At September 30, 2010, the Company had approximately $12.9 billion of indebtedness (with a carrying value of $12.6 billion), including $3.4 billion of borrowings outstanding under its senior credit facility, with available borrowing capacity under the senior credit facility of approximately $1.3 billion.

In October 2010 the Company issued 40.9 million shares of its common stock for total net proceeds to the Company of approximately $512 million.  In connection with the Company's issuance, Tracinda sold approximately 27.8 million shares of the Company's common stock.  The Company will not receive any proceeds from the sale of such common stock by Tracinda. The underwriter has the ability to purchase an additional 6.1 million shares from the Company and 4.2 million shares from Tracinda up to 30 days after the original offering to cover overallotments.

Also in October 2010, the Company issued $500 million of 10% senior notes due 2016, issued at a discount to yield 10.25%, for net proceeds to the Company of $486 million.  The notes are unsecured and otherwise rank equally in right of payment with the Company's existing and future senior indebtedness.  

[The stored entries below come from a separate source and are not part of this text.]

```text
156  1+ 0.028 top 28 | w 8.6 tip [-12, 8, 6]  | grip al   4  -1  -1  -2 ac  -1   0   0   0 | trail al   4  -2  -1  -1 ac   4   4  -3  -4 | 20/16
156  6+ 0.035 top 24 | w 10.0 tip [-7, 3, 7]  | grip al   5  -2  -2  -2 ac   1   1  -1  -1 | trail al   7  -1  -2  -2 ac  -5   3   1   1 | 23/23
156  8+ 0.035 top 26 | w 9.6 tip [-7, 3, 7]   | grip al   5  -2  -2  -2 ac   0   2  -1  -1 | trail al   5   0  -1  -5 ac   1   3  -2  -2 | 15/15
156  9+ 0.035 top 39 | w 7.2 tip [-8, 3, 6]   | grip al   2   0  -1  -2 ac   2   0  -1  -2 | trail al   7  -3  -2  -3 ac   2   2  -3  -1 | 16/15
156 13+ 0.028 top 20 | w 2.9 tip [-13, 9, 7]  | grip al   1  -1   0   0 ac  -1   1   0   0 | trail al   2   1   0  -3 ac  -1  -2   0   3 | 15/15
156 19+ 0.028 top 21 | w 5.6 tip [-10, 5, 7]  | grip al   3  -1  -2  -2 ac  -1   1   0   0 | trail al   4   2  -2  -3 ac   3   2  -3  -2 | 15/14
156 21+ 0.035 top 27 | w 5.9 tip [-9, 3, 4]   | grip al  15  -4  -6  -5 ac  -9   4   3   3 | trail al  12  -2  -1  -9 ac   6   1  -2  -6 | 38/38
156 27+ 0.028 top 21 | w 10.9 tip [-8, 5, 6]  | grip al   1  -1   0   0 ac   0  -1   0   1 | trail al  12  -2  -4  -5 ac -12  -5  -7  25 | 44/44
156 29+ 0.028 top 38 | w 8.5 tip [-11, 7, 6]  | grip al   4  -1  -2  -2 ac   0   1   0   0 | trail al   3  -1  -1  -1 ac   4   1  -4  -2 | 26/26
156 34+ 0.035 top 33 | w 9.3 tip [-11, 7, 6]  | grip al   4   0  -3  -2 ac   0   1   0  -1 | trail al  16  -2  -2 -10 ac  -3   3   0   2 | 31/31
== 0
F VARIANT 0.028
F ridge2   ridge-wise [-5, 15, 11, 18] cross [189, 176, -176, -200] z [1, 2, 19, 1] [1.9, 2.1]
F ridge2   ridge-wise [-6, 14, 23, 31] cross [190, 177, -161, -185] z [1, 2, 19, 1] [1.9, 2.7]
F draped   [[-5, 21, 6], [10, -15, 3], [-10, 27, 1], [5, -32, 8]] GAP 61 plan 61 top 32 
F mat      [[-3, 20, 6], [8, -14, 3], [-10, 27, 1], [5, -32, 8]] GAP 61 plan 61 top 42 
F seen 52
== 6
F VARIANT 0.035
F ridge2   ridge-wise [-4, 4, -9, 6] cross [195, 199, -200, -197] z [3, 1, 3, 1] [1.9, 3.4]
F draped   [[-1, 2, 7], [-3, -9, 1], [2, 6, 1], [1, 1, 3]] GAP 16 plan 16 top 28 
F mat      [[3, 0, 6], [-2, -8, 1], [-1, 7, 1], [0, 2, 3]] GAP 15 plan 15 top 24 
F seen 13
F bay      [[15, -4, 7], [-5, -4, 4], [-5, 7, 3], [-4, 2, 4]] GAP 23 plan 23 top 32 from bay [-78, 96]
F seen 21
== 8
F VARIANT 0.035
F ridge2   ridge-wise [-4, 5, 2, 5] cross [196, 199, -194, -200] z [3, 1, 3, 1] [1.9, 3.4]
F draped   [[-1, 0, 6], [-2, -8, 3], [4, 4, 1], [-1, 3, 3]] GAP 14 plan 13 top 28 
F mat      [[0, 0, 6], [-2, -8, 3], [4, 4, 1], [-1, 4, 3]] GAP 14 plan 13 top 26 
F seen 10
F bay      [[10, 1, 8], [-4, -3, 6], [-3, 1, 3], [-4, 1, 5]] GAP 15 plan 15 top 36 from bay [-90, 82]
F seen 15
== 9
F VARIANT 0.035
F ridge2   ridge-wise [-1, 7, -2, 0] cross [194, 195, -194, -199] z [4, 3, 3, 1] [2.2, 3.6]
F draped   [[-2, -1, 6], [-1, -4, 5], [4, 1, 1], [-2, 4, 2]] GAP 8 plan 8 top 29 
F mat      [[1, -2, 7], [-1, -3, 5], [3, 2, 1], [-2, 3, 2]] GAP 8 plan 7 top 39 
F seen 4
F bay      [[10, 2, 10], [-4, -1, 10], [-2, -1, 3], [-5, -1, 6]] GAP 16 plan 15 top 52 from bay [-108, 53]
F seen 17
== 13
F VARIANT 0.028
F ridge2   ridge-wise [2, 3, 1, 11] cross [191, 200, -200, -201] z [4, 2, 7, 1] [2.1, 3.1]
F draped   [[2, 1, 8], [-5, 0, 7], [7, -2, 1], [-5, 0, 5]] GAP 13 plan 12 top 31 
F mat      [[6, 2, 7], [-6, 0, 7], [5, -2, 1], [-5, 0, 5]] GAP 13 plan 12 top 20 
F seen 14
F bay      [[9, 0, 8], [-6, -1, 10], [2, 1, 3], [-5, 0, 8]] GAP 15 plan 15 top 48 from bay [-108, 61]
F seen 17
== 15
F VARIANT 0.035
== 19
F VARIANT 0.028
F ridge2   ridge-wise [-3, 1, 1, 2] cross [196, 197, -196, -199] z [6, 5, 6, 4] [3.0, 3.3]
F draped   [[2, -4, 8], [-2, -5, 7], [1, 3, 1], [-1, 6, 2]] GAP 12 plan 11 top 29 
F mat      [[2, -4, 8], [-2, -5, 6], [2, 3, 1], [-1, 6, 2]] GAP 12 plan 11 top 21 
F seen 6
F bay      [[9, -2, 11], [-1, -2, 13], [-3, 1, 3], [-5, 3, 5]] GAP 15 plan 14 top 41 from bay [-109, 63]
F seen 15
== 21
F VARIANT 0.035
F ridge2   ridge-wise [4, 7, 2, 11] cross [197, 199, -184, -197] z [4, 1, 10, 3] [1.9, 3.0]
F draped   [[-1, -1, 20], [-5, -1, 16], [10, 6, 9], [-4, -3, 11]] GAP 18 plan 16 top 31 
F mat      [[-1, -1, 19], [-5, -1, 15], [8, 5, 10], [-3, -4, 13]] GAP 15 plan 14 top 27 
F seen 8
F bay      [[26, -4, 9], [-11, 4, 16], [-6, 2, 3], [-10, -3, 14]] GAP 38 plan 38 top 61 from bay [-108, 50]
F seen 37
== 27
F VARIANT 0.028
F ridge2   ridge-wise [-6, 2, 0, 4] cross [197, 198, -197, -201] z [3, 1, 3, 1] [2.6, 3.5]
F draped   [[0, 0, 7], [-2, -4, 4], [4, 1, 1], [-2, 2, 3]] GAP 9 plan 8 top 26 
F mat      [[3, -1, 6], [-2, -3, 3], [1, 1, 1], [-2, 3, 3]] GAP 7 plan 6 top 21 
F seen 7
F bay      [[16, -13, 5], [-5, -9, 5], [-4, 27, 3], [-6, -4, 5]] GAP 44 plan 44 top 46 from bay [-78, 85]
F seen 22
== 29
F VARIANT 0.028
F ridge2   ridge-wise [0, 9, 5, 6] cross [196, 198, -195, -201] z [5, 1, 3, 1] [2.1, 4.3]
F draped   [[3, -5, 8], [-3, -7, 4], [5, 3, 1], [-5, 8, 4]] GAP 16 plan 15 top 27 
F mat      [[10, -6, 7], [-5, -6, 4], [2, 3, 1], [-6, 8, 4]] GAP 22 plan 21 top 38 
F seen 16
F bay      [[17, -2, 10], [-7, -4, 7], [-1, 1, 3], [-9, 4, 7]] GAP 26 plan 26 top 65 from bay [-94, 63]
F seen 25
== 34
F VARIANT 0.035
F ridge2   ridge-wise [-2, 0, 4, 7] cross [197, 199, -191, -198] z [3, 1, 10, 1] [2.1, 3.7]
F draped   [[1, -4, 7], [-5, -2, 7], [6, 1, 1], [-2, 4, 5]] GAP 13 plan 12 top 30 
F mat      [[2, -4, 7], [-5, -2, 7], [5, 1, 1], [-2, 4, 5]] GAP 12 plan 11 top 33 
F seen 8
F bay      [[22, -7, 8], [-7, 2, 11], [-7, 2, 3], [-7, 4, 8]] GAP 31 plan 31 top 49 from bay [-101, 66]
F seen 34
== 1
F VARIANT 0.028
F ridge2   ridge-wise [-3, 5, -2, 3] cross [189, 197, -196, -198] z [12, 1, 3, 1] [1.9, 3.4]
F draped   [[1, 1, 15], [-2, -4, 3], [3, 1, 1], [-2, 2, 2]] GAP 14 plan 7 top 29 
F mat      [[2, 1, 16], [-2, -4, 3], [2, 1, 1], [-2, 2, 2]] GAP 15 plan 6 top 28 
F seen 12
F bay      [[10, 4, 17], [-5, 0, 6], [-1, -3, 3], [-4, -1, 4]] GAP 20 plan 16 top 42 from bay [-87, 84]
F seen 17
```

The Company used the net proceeds from the issuance of the senior notes and a portion of the net proceeds from the common stock offering to effectuate the extension of its senior credit facility. Revolving commitments and term loans were reduced by $1.2 billion, leaving $3.6 billion of total commitments that will mature in February 2014.

The Company's New Jersey trust account received a distribution of approximately $105 million from Borgata during the third quarter.  The balance in the trust account was approximately $114 million at September 30, 2010.  All amounts in the trust account, including the proceeds from the sale of the Company's Borgata interest and the underlying land parcels, will be distributed to the Company upon consummation of the sale of the Company's Borgata interest.

"Our recent capital raising transactions extend our maturity profile and significantly enhance our liquidity," said Dan D'Arrigo, MGM Resorts International Executive Vice President and CFO. "Subsequent to quarter end, we have reduced our debt from $12.9 billion to $12.3 billion.  We have current availability under our senior credit facility to cover debt maturities into 2013."